MIAMI — U.S. Sen. Marco Rubio deflected questions Friday about the extremist past of a Republican canvasser who was heavily beaten and sent to the hospital, as questions remain about whether the attack was politically motivated.
“I think it’s shameful that you’re focused on the victim and not the aggressor,” Rubio said, after a reporter asked how he felt that a person once involved with white supremacist groups was representing his campaign. “Do you know anything about the attacker? Do you have any questions about the attackers who are career criminals?”
Christopher Monzon, a canvasser with the Republican Party of Florida, was attacked Sunday evening after two men confronted him as he passed out fliers in Hialeah, south of Amelia Earhart Park. Monzon told police that both alleged attackers — Javier Jesus Lopez and Jonathan Alexander Casanova — punched, kicked and slammed him on the pavement, as one of them directed his German shepherds to attack him.
Monzon told police that Casanova told him he “could not pass through because he was a Republican and his dogs were ready to attack,” according to Casanova’s arrest affidavit. Monzon told investigators he walked onto the street to avoid them, and that Casanova told him, “He was not allowed to walk around his neighborhood and if he continued to do so he would shoot him,” the affidavit claims. Monzon replied that he was on public property and could be in the area.
The episode received widespread media attention after Rubio claimed Monday morning that the attack was politically motivated. It has since surfaced that the victim, Monzon, was once a member of the Florida chapter of the League of the South, a white supremacist organization labeled a hate group by the Southern Poverty Law Center. He is also the vice president of the Miami Springs Republican Club.
Monzon, who once ran for Hialeah City Council, has been quoted in several media reports in the years since saying he renounced his extremist lifestyle.

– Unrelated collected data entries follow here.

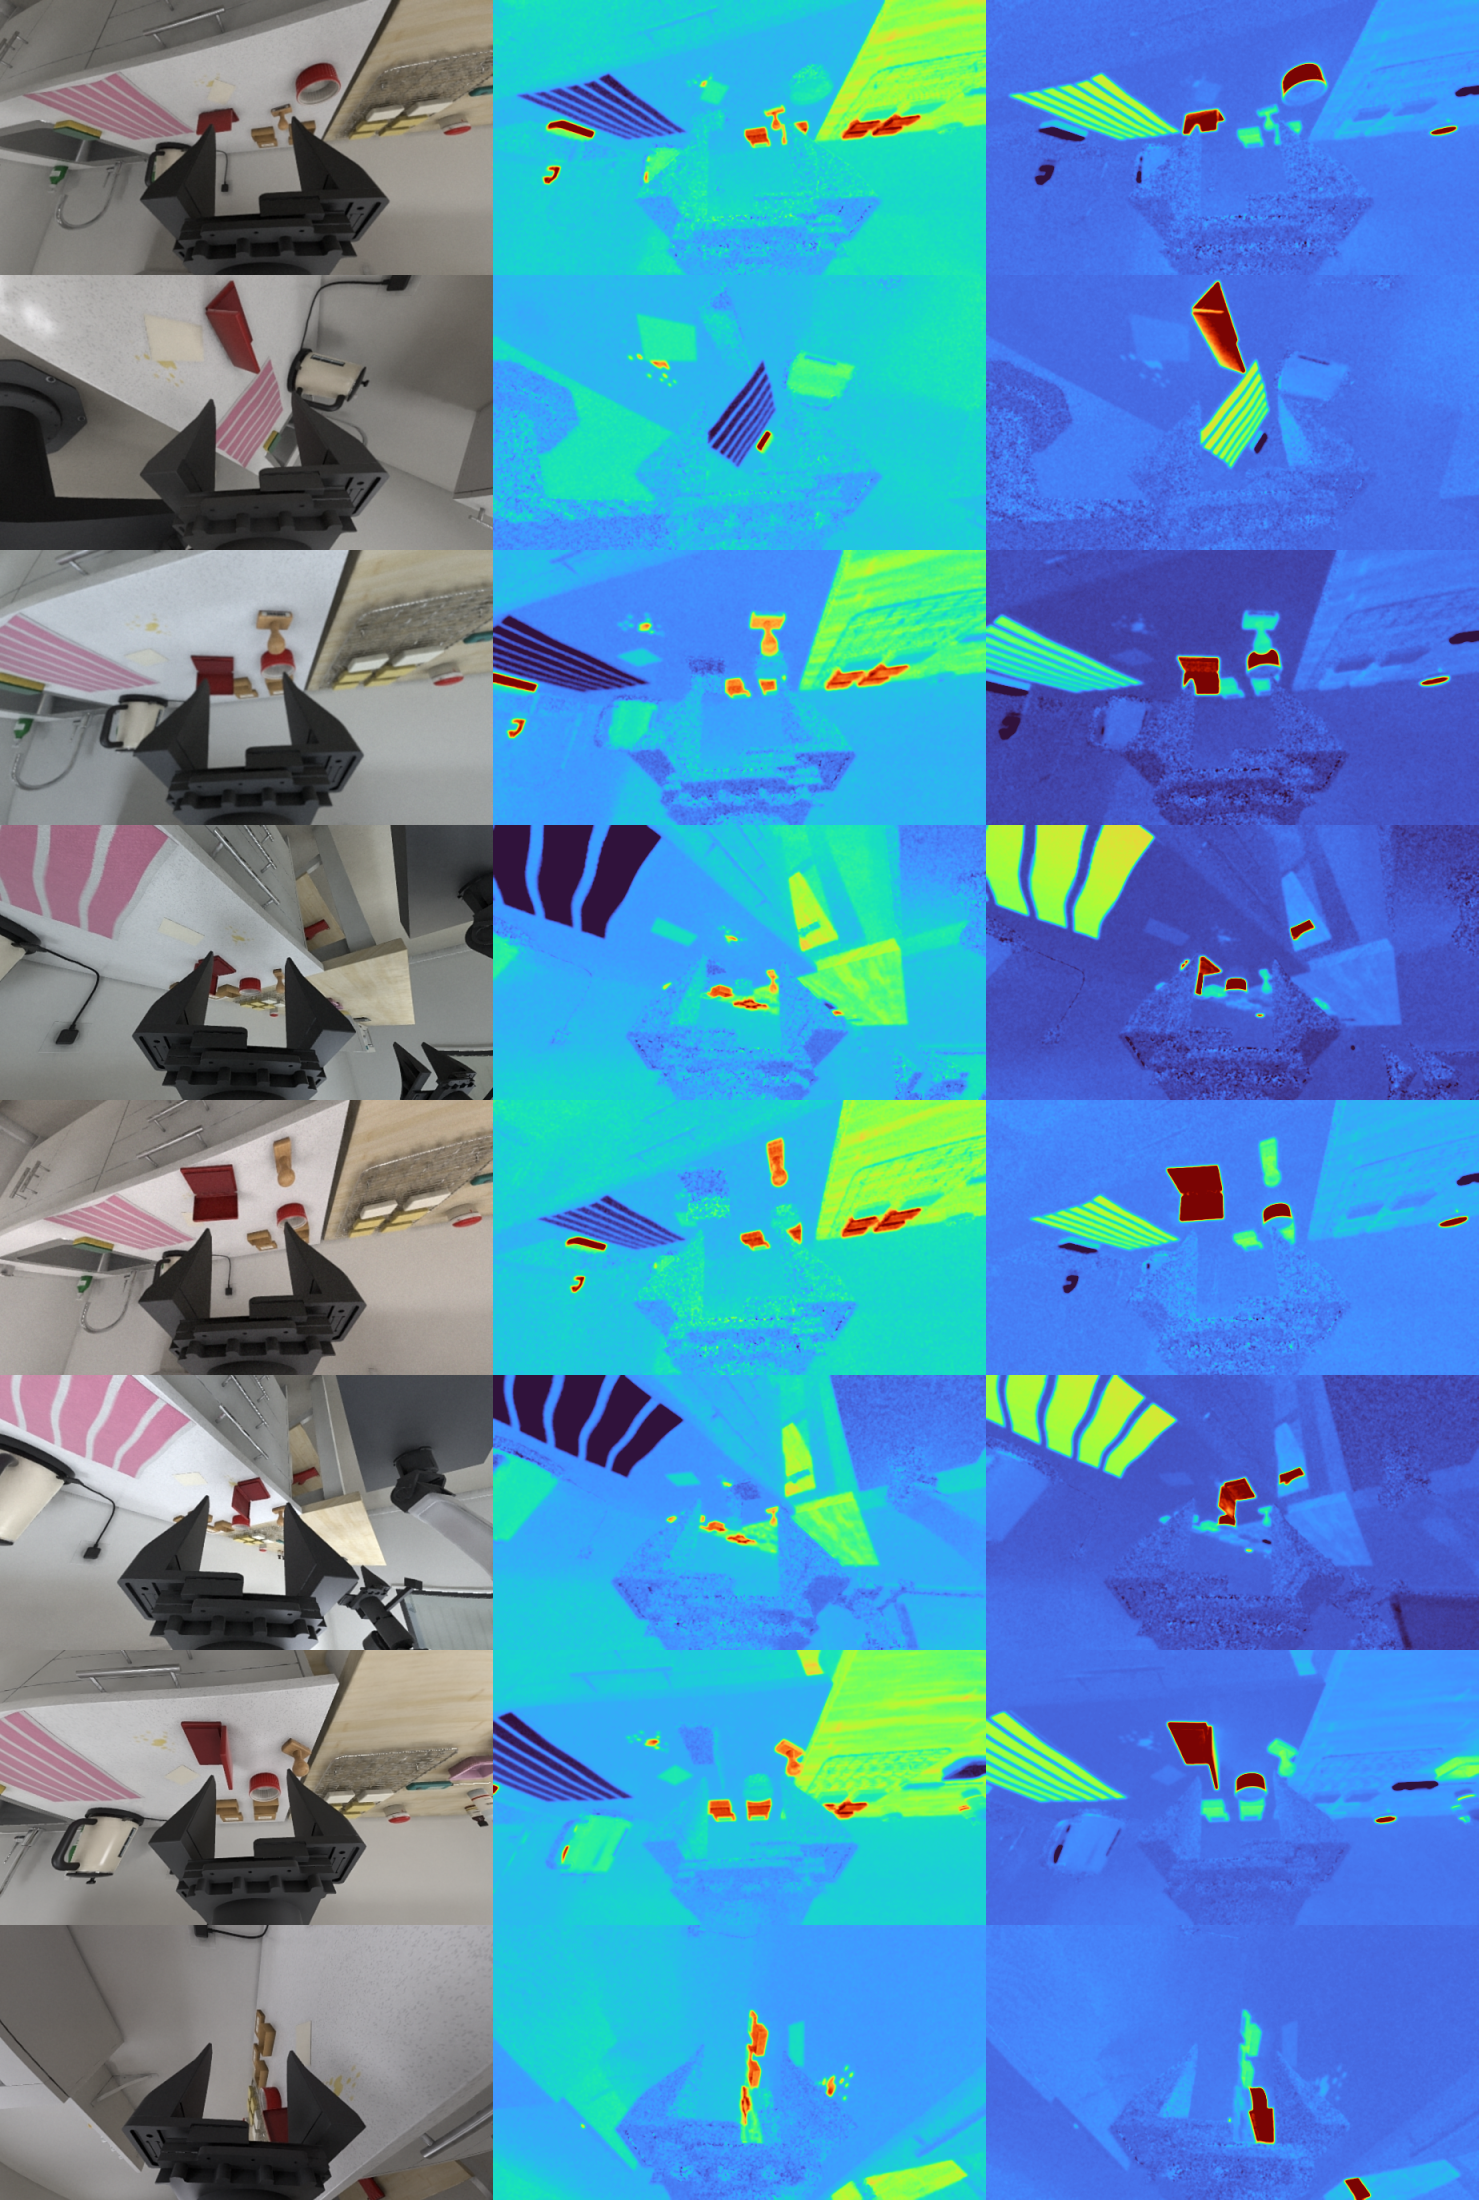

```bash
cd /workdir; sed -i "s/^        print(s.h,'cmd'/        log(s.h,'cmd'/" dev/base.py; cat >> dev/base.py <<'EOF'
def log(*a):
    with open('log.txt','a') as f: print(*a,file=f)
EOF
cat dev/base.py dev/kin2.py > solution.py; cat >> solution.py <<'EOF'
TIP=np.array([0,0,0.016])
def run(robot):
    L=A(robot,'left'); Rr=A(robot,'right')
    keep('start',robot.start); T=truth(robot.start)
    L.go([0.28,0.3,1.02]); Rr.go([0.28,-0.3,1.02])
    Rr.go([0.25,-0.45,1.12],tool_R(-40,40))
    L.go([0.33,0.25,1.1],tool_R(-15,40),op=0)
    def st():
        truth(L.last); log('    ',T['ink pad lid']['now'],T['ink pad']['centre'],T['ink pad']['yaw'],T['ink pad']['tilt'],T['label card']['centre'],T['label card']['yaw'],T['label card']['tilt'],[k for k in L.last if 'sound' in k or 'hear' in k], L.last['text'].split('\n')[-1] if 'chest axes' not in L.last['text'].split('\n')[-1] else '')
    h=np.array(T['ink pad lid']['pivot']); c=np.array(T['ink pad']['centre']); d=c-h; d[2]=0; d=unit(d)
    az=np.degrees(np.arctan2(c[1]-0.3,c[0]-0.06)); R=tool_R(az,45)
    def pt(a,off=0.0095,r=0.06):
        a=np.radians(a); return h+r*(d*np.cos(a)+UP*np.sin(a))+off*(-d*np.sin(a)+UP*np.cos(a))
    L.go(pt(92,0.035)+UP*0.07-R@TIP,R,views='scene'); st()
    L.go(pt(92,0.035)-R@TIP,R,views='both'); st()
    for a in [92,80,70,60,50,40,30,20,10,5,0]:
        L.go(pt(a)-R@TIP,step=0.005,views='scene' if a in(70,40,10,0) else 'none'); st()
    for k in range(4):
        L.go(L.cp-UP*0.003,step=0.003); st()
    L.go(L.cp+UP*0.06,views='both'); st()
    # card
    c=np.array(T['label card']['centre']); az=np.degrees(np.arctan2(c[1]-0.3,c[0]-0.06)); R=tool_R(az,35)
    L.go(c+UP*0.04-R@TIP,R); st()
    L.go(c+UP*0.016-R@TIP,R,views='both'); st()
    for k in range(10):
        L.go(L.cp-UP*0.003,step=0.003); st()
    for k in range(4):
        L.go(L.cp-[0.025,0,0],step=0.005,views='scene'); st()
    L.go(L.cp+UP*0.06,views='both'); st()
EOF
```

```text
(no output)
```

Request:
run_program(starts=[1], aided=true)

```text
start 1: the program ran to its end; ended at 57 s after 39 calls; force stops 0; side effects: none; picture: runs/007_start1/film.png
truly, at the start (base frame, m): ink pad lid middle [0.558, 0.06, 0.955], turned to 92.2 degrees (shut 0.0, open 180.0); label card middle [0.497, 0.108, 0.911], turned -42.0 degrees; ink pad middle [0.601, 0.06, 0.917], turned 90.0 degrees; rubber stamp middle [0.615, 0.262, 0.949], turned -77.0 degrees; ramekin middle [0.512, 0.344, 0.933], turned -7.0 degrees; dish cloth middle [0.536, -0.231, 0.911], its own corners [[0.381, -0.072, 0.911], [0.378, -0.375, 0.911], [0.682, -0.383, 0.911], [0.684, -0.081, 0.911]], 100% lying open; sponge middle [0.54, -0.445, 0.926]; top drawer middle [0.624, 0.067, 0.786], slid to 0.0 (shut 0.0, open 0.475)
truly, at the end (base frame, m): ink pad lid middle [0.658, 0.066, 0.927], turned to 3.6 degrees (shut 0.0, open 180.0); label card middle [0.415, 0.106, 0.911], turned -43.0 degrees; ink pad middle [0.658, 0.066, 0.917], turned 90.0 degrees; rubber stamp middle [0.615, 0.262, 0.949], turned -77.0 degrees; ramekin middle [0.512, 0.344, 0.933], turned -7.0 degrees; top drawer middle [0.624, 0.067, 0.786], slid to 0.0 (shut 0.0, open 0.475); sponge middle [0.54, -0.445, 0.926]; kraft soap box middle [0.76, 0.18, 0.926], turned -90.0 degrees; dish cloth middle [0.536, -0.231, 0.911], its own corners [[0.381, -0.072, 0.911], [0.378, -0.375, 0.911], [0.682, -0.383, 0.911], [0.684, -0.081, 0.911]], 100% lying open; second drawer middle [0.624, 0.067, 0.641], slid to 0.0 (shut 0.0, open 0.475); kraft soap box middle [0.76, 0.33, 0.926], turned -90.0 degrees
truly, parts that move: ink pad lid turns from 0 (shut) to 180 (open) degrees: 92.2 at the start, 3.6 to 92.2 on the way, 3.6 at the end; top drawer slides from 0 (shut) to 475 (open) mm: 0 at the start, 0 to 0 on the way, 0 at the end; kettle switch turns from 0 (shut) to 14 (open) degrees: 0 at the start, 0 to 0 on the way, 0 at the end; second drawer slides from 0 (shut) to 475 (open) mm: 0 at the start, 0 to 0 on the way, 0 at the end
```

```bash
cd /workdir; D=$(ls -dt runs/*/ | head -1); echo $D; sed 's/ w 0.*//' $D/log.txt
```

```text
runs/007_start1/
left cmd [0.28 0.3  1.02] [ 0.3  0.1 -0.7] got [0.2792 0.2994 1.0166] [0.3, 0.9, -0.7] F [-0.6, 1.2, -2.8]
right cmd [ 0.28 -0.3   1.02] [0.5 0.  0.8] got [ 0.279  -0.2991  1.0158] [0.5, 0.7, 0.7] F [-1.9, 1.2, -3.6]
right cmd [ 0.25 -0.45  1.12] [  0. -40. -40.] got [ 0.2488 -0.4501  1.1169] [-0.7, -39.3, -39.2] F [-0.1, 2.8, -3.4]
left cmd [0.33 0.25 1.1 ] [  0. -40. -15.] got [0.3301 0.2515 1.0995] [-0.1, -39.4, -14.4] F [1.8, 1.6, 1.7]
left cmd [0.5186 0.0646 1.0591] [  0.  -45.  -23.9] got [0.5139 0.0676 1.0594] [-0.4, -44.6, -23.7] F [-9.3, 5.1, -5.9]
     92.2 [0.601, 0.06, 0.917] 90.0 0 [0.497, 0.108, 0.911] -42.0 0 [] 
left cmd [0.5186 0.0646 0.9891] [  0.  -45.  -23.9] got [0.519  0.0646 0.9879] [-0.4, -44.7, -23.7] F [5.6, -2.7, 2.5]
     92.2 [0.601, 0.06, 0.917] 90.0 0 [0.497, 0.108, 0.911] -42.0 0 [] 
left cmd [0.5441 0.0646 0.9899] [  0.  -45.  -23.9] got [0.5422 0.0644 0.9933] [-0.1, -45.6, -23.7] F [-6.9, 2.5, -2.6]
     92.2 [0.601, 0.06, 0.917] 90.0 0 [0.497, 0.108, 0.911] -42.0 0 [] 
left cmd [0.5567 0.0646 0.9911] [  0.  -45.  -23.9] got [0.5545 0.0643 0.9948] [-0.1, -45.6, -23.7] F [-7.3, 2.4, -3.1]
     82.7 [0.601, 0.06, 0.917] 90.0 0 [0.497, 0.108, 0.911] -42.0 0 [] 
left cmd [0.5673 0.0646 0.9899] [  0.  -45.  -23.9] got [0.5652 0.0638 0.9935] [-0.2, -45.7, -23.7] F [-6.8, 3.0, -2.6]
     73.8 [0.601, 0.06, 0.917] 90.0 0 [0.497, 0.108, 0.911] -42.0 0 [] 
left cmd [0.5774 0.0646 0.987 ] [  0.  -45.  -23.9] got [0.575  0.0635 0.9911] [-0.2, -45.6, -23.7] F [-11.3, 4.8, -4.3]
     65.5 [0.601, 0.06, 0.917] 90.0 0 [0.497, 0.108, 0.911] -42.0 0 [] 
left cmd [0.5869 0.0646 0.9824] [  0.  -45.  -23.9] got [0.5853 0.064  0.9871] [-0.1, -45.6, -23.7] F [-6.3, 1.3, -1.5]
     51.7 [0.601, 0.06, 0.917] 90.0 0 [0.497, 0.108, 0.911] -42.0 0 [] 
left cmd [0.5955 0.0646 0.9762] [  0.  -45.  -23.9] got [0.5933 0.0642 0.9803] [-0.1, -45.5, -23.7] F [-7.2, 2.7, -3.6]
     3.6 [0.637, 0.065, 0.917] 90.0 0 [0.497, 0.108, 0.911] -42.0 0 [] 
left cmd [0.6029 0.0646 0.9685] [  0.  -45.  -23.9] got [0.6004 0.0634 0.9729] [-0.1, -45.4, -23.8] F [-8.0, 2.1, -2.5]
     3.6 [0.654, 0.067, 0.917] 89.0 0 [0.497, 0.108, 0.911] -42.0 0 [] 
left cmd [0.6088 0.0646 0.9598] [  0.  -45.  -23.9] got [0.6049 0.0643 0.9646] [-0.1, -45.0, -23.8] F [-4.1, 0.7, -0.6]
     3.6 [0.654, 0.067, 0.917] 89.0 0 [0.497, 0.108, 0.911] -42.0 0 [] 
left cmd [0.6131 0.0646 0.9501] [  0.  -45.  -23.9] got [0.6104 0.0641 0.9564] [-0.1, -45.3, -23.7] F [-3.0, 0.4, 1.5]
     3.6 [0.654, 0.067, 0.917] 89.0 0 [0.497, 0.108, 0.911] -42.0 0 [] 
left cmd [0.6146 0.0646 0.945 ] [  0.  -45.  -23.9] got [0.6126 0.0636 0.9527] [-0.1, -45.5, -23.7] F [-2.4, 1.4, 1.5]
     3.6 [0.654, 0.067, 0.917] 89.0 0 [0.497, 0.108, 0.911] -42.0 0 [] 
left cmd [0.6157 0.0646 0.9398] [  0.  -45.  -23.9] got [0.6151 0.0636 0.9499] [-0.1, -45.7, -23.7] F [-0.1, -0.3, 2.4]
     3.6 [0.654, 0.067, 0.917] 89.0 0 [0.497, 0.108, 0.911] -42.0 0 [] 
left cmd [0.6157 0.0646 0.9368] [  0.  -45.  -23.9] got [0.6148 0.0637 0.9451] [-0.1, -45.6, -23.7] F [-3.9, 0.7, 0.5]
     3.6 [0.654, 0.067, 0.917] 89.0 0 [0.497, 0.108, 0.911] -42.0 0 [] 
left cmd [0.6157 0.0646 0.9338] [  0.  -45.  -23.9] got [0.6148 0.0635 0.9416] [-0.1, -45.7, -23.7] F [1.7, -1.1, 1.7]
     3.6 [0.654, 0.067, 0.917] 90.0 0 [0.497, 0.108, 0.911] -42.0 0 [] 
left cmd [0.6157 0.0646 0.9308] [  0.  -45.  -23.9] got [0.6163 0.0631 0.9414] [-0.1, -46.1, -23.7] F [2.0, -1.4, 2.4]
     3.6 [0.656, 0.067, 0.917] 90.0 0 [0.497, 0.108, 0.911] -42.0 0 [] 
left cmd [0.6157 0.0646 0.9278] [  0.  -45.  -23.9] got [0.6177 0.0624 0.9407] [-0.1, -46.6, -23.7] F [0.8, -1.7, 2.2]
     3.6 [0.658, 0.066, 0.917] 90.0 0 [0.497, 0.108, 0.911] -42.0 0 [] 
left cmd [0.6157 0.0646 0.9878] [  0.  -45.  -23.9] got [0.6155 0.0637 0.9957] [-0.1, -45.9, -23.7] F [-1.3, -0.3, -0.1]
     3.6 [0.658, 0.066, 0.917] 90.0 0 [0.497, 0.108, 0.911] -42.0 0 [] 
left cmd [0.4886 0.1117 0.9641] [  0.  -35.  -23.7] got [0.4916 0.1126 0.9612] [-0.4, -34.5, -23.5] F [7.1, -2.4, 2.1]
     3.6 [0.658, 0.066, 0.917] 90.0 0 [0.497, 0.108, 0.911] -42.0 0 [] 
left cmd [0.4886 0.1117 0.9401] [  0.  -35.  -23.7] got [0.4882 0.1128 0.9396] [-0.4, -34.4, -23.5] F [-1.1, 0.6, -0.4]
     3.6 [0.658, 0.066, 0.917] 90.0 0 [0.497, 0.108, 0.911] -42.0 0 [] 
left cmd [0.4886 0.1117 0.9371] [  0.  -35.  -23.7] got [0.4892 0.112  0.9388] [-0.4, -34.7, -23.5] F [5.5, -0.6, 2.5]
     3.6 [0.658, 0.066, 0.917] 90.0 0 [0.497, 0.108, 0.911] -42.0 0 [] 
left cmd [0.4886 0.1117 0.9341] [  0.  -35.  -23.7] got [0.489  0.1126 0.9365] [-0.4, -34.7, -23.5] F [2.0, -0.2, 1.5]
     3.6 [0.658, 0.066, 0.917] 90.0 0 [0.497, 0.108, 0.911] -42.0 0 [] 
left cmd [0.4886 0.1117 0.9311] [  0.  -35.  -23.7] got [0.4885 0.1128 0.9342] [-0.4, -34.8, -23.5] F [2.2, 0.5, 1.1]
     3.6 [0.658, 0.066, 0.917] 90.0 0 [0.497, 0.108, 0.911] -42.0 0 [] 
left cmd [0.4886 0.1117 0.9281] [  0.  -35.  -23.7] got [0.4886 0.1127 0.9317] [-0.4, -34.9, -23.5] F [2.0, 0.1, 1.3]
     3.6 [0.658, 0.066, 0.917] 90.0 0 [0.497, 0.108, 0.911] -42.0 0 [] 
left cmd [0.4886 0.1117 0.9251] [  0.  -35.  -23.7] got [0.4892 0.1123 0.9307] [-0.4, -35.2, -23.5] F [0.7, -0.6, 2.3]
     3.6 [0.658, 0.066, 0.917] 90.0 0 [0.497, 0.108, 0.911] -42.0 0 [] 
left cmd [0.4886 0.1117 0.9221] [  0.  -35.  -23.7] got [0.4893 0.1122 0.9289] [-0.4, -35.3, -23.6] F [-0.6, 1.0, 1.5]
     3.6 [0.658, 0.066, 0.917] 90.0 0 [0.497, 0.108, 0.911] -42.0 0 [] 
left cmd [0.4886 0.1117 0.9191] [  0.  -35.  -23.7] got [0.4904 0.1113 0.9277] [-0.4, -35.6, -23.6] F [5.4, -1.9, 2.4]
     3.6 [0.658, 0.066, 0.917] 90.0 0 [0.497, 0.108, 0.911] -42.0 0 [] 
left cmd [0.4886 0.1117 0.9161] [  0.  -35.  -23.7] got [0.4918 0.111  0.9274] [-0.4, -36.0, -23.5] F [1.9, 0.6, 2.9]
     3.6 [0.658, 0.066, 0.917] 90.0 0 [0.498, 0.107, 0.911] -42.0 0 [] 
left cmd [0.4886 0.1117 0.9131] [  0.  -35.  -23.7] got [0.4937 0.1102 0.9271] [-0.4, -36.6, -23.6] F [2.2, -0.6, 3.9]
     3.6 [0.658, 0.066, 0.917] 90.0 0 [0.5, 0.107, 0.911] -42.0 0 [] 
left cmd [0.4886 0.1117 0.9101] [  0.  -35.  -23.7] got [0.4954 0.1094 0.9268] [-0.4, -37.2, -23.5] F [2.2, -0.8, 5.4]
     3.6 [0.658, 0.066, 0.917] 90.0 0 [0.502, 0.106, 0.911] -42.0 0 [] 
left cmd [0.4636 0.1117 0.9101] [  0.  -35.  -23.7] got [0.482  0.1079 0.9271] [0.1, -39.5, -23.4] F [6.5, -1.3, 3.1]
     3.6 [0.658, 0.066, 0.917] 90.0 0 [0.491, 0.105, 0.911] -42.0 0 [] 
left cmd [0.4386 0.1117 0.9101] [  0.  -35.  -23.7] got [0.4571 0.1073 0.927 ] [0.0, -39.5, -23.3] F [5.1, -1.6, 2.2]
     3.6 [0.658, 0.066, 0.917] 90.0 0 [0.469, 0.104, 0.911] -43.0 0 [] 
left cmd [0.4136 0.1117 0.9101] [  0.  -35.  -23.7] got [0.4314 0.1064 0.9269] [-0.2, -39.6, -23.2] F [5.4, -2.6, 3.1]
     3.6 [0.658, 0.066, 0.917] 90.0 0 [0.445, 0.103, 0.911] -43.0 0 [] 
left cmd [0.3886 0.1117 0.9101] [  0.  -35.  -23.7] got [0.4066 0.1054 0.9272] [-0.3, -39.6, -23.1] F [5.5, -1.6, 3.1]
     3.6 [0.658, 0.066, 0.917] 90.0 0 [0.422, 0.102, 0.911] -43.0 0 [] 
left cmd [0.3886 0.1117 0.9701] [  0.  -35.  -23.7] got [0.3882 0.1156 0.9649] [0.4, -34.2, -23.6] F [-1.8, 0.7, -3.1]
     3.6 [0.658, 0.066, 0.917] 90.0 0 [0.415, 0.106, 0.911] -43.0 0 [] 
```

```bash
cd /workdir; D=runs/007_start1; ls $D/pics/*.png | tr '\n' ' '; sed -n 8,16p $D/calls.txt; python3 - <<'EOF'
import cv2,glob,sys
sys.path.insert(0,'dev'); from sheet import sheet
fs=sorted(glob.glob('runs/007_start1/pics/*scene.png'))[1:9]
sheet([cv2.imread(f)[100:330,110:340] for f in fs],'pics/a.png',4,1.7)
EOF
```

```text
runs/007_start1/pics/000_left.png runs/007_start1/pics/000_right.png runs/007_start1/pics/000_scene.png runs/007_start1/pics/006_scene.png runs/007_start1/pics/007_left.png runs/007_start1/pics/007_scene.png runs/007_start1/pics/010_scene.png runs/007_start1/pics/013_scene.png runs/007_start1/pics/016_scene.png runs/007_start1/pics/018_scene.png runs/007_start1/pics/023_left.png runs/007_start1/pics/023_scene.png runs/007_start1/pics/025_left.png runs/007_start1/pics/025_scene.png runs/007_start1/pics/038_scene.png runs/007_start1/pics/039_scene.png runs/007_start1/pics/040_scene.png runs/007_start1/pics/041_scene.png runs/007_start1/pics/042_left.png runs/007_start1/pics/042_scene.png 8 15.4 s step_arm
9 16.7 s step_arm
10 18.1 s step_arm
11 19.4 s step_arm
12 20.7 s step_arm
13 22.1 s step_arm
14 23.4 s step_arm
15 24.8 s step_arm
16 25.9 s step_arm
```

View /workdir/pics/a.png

The mother of Lopez, who is accused of aggravated assault, rejected the idea that the attack was incited by political differences, telling the Miami Herald this week that her son has no strong political beliefs and has never even voted.
Meanwhile, Rubio railed on the media coverage of the incident Friday, saying Monzon was receiving unfair treatment because he’s a conservative. The Herald was not invited to the press conference — the campaign said only TV media was invited to attend.
“He was the victim of a crime. By the way, I think he’s rejected all those things and that’s what we want people that have those views to do, to change their minds and reject them and walk away from them. But he was the victim of a felony so how many stories have you done on the criminals that attacked him?” Rubio said during the heated exchange.
Rubio added he didn’t “know what this young man did in his past,” while also acknowledging he has rejected his past extremist views.
“It’s shameful what’s happened in media and how it’s OK to shame and attack a victim when the victim is a conservative. It’s disgusting, it’s grotesque,” he added.
He also alluded to U.S. House Speaker Nancy Pelosi’s husband Paul Pelosi, who was attacked Thursday night in a home invasion with a hammer by an attacker who authorities said was shouting, “Where is Nancy?” While he condemned the attack, Rubio appeared to say the attention on Monzon’s past would be like choosing to focus on Paul Pelosi’s DUI arrest back in August.
“We don’t know the motive, but he was attacked in his home. If it was politically motivated, it’s a crime and I condemn it. If it wasn’t politically motivated, it’s a crime and I condemn it,” he said. “He just recently was arrested. I’m not bringing that up. Does he deserve to be beaten in his home because he has a previous arrest a few months ago? No, he doesn’t.”